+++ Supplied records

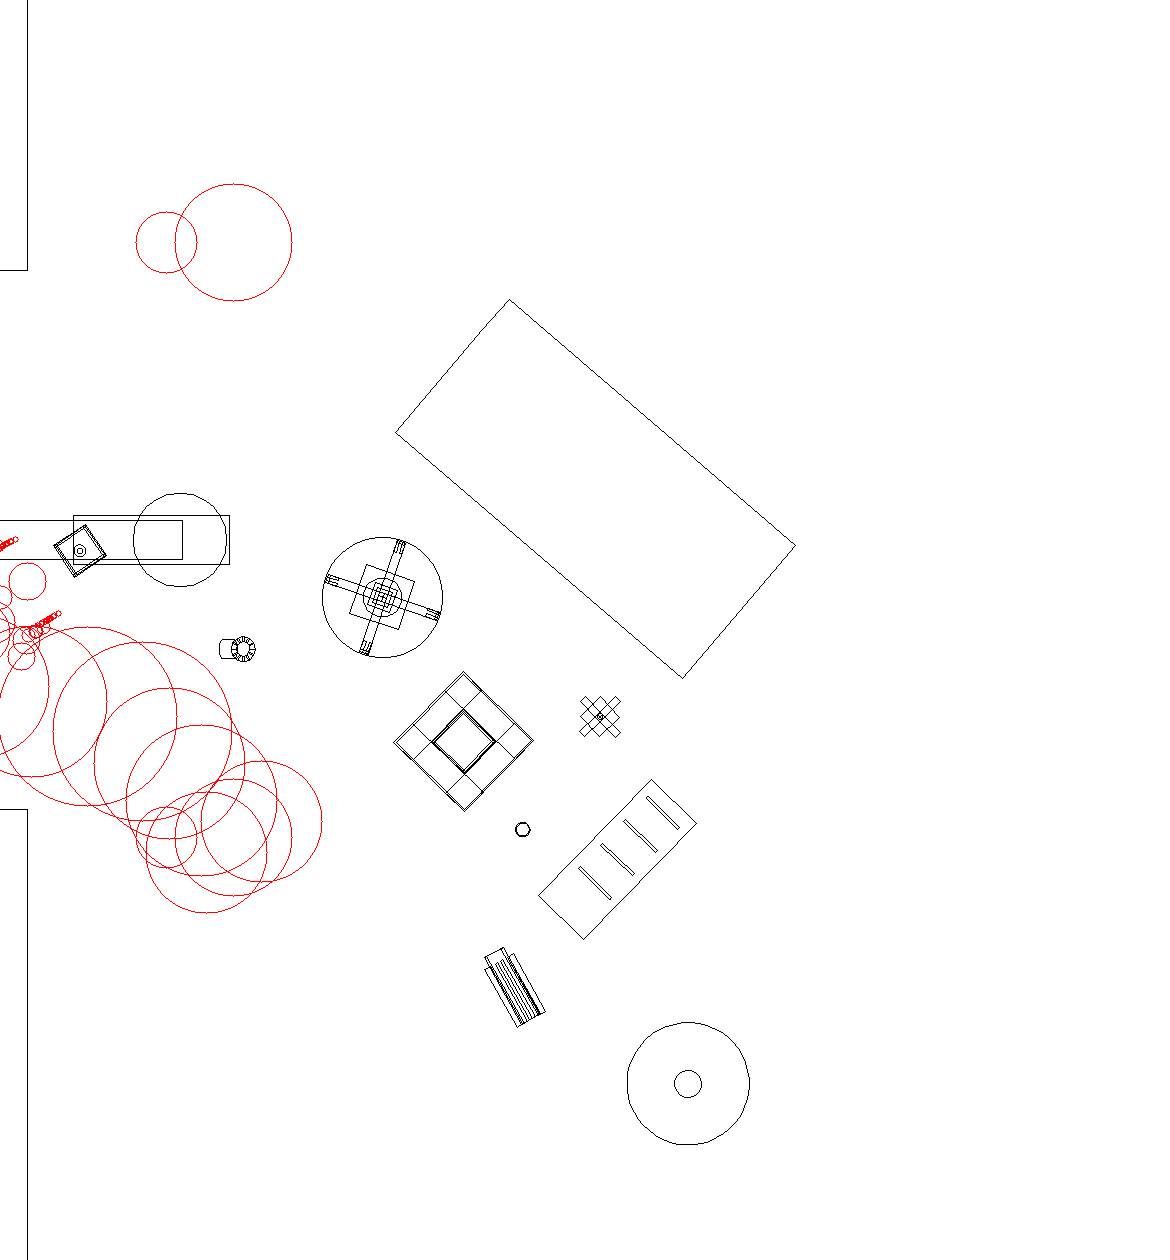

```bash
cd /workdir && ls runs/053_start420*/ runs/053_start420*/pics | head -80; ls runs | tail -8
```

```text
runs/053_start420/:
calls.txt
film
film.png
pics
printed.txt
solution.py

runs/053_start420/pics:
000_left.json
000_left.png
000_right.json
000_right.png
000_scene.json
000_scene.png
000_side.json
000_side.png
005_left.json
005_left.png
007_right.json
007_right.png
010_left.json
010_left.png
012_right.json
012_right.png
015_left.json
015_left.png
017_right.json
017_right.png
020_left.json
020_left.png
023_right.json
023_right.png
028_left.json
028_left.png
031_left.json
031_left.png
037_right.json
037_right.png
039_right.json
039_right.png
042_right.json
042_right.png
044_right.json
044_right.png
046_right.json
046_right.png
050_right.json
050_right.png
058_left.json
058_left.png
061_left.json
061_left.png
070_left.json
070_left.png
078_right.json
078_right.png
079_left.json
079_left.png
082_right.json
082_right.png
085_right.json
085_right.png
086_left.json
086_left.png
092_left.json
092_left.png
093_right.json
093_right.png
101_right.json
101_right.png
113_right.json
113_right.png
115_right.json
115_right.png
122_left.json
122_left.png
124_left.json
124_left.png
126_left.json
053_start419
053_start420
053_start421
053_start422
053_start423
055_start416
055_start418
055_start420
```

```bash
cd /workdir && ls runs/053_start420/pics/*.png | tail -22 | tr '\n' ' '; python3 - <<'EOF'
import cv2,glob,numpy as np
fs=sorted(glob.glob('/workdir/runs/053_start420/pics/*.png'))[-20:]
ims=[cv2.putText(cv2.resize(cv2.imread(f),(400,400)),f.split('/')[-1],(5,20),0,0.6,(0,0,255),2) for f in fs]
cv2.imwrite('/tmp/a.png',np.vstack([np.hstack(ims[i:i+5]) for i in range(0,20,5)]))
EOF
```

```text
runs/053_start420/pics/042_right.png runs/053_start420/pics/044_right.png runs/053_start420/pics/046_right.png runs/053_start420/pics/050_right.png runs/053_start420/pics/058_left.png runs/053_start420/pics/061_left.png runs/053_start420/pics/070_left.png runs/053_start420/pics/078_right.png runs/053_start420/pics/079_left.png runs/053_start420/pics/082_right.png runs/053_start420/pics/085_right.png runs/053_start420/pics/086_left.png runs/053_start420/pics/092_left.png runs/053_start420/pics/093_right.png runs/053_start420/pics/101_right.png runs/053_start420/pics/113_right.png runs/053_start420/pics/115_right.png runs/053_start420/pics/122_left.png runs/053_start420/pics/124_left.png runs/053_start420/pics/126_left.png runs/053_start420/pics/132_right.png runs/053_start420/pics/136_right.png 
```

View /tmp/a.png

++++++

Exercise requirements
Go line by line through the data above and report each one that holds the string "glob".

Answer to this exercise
import cv2,glob,numpy as np
fs=sorted(glob.glob('/workdir/runs/053_start420/pics/*.png'))[-20:]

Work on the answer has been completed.